A window which has been "Quick Tiled" using KDE's native quick-tiling feature acts like a maximized window, but does not set the maximized vert or maximized horz state flags, so cannot be detected with xprop, and to get it out of the KDE quick tiled state, it must be maximized and then unmaximized. So attempting to move a KDE quick tiled window leads to a 15 second pause, then the window maximizing briefly, and then resizing to the desired size. In practice, this is not much of an issue since my tool has completely replaced my use of KDE's quick-tiling.

OS X

I recently whined to a friend about not having the same window management setup on OS X; and he pointed me in the direction of a rather intriguing open source tool called Hammerspoon which lets you write Lua code to automate tasks in OS X and can assign keyboard shortcuts to those actions. That has a grid module that offers the necessary primitives to accomplish the same goal.

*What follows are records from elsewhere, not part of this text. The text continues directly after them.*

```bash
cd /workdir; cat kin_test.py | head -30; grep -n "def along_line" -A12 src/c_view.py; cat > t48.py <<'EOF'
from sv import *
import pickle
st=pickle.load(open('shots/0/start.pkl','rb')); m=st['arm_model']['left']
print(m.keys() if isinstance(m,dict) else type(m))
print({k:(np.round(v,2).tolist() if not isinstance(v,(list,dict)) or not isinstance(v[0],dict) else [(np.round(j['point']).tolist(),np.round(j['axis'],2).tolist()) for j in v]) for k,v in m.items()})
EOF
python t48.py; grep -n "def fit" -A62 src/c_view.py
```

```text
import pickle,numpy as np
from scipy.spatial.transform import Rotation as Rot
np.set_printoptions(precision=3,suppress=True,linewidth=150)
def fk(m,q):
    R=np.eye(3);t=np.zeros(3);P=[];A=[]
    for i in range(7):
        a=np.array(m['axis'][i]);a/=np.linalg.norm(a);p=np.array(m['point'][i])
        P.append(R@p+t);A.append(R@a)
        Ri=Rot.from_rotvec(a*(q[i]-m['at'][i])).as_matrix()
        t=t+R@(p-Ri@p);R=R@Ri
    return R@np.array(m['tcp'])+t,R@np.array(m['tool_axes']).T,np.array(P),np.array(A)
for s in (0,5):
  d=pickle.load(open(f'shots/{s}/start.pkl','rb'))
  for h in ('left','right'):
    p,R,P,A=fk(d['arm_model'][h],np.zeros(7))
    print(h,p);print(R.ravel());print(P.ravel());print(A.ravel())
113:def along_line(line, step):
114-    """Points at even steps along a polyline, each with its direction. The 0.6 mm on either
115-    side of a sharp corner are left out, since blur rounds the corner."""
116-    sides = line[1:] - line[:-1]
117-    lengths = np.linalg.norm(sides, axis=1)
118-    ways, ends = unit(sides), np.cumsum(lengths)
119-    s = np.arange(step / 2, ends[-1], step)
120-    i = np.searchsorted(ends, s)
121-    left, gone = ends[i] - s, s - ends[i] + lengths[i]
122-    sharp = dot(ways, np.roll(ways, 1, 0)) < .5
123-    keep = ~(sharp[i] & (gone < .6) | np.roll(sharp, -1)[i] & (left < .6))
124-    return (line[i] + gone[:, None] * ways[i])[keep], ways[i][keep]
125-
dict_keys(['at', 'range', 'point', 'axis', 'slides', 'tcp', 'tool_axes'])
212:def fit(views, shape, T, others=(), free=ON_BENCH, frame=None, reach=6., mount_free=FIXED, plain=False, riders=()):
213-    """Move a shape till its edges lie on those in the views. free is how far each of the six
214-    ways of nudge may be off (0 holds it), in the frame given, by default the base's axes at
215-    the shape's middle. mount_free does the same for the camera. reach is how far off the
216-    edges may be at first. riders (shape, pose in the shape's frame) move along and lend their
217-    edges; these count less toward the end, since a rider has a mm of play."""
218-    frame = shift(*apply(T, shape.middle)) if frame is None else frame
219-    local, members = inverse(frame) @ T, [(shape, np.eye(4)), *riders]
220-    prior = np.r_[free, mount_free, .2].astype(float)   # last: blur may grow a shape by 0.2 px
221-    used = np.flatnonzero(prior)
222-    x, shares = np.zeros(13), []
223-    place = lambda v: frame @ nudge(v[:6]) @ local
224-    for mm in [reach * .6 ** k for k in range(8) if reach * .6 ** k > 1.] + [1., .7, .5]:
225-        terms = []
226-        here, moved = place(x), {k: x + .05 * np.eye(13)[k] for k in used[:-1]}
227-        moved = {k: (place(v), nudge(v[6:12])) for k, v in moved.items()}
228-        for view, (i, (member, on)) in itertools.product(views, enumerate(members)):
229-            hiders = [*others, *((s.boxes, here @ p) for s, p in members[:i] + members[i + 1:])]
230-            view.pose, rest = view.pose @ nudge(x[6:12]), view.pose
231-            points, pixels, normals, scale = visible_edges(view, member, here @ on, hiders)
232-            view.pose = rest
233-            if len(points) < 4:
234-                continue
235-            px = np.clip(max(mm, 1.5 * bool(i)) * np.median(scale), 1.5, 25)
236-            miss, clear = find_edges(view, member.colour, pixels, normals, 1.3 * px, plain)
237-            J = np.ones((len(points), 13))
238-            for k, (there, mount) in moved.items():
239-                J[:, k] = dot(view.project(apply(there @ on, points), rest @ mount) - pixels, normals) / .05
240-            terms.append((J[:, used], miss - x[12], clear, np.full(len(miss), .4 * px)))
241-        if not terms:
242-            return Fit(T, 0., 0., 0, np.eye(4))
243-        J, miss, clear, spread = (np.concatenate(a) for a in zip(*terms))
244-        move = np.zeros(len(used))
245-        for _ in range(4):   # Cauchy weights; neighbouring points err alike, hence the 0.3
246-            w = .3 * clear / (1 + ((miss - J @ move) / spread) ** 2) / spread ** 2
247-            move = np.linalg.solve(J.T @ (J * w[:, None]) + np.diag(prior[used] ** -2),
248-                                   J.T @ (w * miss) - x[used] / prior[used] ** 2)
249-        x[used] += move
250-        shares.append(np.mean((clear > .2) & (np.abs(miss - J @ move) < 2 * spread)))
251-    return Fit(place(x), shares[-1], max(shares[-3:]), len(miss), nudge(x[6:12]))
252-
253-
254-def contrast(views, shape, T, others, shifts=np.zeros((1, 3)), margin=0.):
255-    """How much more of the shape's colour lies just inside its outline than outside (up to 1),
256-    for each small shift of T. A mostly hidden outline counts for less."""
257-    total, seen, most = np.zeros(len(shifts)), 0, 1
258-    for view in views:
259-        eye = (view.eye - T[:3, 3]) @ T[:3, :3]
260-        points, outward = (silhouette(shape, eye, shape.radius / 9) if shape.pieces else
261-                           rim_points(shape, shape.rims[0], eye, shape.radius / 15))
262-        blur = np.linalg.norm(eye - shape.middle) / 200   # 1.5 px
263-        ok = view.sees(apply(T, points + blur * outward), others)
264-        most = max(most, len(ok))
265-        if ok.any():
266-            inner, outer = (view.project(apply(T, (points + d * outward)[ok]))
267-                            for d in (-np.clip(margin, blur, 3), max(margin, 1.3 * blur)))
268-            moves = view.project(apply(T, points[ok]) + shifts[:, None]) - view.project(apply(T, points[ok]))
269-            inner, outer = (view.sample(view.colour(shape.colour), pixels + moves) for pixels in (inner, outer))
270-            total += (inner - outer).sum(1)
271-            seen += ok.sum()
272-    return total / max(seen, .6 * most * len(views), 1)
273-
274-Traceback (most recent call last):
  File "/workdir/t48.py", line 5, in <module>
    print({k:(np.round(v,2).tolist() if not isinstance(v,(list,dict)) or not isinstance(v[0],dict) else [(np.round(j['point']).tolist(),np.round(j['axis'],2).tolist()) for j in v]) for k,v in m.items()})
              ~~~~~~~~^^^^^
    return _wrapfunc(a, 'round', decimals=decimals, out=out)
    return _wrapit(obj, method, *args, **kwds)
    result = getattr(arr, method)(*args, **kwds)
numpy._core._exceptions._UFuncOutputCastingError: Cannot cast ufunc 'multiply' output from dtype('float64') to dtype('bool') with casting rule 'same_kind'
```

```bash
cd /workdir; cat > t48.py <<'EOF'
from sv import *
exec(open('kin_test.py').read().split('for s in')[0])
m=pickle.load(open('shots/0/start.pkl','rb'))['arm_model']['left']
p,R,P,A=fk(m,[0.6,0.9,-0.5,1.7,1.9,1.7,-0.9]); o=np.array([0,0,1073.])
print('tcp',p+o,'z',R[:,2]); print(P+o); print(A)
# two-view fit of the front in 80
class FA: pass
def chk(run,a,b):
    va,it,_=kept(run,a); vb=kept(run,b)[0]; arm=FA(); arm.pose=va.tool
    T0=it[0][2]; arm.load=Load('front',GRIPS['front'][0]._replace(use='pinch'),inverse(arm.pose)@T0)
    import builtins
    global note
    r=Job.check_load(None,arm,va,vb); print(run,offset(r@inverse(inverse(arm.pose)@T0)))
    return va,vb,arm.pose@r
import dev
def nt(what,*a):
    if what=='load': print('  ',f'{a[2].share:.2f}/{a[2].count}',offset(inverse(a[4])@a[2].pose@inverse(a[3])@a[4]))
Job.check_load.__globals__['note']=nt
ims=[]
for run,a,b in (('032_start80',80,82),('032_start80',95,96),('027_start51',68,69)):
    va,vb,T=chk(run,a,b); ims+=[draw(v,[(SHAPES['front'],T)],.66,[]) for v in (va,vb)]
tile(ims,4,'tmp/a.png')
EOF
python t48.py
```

After installing Hammerspoon, launching it, and enabling Accessibility for Hammerspoon (so that the OS will let it control application windows), use init.lua as your ~/.hammerspoon/init.lua and reload the Hammerspoon config. This will set up the same set of keyboard shortcuts for moving application windows around as described in the KDE (Linux) section. For those who use OS X as their primary system, that set of shortcuts are going to conflict with (and therefore override) many of the standard keyboard shortcuts. Changing the keyboard shortcuts to add the Option key as part of the set of modifiers for all of the shortcuts should avoid those collisions at the cost of either needing another finger in the chord or putting a finger between the Option and Command keys to hit them together with one finger.

I was pleasantly surprised with how easily I could implement this approach using Hammerspoon.